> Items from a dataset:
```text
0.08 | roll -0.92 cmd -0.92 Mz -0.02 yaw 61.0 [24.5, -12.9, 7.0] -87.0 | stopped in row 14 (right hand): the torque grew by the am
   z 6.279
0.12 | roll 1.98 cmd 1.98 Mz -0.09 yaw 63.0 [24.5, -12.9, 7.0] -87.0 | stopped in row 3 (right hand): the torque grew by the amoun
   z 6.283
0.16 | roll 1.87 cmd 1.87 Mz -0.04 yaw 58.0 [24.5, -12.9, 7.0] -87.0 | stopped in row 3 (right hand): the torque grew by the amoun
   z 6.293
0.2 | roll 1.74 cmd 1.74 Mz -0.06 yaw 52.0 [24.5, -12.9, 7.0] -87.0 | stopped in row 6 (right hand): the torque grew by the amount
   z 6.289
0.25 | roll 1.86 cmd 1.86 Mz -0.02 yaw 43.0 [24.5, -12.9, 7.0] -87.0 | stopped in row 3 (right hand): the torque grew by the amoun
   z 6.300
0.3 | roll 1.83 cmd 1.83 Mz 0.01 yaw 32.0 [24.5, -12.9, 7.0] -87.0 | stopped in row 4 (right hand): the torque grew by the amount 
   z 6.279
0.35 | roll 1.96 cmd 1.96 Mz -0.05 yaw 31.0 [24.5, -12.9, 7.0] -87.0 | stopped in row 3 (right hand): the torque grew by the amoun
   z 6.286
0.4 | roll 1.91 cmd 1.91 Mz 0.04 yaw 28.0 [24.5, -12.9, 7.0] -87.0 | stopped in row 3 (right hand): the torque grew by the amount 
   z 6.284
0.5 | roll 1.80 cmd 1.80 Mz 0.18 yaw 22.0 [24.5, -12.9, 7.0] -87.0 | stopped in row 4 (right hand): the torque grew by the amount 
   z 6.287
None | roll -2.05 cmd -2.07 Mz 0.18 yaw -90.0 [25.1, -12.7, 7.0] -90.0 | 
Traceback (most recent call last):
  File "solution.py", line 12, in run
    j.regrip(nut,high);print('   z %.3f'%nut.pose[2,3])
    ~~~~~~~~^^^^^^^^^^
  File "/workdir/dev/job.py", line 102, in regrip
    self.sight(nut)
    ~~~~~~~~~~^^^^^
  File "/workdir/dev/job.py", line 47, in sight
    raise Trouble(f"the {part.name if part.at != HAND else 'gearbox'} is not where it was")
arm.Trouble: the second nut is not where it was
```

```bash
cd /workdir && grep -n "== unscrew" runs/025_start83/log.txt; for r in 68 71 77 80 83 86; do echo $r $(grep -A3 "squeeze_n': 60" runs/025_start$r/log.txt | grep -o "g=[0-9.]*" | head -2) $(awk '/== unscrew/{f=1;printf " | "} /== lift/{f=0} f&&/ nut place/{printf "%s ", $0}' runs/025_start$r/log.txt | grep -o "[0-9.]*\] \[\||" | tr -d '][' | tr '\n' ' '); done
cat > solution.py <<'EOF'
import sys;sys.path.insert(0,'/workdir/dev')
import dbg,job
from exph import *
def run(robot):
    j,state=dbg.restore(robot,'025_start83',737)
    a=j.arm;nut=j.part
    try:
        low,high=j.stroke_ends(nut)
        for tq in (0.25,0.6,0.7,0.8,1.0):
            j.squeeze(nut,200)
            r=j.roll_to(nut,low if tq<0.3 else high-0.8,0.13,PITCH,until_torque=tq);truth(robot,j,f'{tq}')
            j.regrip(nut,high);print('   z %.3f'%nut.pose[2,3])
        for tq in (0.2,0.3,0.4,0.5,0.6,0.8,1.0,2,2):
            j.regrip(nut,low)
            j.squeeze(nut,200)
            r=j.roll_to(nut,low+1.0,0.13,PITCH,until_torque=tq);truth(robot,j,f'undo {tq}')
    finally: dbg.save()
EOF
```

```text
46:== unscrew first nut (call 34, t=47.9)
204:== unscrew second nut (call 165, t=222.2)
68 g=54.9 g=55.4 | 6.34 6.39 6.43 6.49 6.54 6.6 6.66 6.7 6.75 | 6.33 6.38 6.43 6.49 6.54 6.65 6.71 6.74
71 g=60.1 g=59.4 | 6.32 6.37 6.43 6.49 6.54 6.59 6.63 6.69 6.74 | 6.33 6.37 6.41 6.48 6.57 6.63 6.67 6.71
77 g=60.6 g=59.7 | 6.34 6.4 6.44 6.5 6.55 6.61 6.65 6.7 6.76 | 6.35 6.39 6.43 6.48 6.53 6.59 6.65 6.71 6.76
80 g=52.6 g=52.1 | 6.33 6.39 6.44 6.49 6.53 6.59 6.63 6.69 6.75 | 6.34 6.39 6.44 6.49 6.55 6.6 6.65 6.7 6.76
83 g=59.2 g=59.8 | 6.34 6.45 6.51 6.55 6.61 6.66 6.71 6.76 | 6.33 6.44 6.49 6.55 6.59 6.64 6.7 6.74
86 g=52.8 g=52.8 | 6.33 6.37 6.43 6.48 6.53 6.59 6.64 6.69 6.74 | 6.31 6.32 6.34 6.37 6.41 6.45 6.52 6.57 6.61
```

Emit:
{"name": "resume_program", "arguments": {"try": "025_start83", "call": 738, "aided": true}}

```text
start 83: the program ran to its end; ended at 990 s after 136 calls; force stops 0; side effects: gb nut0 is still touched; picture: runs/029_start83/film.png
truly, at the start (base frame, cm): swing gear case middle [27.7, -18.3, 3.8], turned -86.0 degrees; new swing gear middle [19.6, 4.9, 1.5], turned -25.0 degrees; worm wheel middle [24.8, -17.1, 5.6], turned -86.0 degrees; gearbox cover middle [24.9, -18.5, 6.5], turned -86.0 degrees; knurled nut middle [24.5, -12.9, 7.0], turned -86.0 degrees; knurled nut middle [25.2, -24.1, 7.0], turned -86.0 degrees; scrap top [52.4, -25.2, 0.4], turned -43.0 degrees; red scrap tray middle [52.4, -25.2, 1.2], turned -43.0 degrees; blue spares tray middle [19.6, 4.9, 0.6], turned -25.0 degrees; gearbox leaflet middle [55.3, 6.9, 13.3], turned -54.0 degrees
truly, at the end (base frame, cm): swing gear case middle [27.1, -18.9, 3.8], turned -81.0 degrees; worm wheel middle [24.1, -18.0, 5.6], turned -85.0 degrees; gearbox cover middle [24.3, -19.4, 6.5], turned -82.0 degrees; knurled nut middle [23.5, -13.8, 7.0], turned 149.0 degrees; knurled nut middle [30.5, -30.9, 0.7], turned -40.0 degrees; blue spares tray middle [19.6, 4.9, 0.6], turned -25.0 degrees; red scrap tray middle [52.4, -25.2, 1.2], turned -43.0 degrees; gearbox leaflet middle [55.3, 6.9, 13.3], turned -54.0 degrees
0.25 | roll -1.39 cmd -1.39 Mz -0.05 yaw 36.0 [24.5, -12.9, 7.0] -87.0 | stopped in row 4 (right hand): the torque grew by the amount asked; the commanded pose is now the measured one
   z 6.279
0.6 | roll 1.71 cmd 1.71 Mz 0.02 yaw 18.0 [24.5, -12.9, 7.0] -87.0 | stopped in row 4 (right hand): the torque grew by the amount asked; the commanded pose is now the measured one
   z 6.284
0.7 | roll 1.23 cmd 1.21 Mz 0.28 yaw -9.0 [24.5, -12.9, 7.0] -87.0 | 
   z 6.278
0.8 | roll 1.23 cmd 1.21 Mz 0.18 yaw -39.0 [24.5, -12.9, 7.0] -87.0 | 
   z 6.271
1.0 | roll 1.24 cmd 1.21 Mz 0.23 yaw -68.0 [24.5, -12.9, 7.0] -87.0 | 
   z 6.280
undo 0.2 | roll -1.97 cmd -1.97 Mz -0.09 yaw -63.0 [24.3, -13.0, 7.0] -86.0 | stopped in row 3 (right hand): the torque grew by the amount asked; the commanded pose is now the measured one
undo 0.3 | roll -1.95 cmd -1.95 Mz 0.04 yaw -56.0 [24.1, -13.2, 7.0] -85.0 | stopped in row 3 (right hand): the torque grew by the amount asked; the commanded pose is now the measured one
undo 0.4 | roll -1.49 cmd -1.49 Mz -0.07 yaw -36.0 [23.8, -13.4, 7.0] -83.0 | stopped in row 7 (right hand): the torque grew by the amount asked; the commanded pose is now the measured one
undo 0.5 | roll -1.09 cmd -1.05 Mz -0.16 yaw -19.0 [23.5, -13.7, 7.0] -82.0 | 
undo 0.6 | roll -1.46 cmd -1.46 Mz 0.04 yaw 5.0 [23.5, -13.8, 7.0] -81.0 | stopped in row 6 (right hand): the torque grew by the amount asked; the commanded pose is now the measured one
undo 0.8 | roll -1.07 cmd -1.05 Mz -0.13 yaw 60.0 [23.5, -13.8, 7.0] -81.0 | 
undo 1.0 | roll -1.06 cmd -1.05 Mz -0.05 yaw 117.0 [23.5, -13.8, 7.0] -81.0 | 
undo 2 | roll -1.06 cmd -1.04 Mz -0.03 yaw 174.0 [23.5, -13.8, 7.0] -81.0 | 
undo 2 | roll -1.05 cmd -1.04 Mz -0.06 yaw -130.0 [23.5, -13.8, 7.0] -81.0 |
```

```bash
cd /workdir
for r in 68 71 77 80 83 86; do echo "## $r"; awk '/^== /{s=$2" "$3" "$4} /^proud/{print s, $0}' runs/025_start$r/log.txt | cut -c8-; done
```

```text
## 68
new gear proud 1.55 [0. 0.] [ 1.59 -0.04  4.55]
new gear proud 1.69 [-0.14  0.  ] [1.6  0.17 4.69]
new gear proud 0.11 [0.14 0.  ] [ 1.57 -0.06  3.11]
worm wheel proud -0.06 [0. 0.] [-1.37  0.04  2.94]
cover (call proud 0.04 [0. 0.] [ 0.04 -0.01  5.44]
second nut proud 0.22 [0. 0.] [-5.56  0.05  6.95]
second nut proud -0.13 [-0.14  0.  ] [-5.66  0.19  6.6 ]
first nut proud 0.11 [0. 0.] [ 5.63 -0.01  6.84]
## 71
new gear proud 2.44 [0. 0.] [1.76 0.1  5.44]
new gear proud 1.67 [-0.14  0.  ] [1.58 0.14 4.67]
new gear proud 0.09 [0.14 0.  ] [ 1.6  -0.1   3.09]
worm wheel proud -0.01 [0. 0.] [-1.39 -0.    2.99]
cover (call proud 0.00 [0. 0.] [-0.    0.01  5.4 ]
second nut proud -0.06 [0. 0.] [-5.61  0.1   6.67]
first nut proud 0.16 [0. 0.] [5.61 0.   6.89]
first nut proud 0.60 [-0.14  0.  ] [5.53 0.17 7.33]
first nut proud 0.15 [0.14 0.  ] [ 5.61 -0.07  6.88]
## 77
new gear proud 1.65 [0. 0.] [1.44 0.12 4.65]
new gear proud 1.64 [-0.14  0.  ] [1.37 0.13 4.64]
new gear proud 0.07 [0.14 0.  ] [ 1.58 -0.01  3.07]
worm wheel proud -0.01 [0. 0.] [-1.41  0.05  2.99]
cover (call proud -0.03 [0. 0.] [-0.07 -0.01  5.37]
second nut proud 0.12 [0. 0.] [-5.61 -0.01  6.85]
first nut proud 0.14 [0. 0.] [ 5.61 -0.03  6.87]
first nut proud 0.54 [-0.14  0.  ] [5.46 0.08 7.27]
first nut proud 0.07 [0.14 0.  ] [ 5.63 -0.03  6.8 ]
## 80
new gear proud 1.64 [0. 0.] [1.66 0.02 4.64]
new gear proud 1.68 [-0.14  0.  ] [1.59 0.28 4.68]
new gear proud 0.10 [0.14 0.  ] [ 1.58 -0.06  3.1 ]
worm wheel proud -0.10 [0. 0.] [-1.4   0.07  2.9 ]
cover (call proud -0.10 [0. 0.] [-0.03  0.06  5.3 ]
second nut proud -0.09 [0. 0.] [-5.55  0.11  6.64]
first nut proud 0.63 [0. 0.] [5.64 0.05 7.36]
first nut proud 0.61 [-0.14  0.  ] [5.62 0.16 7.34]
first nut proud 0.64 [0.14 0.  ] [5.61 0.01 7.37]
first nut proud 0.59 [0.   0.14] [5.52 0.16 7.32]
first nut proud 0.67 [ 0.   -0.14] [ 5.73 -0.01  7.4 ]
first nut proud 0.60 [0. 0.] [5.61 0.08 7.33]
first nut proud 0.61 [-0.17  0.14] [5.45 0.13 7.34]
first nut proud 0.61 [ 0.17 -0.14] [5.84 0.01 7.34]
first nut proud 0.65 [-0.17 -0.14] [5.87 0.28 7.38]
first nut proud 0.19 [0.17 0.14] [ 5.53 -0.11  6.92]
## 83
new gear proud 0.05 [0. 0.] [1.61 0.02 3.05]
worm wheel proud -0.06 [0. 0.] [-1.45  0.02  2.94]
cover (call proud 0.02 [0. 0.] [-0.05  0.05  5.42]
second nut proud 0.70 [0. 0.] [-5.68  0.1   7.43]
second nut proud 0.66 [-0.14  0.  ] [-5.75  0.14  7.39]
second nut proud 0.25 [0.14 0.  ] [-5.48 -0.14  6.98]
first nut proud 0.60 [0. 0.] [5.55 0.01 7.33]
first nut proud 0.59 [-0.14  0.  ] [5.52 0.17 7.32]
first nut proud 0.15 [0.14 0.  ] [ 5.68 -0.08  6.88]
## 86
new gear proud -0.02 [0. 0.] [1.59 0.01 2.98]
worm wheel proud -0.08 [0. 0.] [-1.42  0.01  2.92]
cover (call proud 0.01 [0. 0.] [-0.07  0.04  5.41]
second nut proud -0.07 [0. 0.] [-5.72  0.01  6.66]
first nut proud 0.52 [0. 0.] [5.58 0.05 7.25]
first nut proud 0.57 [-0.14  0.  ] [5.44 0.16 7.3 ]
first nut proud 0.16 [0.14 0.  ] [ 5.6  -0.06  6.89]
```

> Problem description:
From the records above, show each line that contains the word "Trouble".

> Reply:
    raise Trouble(f"the {part.name if part.at != HAND else 'gearbox'} is not where it was")
arm.Trouble: the second nut is not where it was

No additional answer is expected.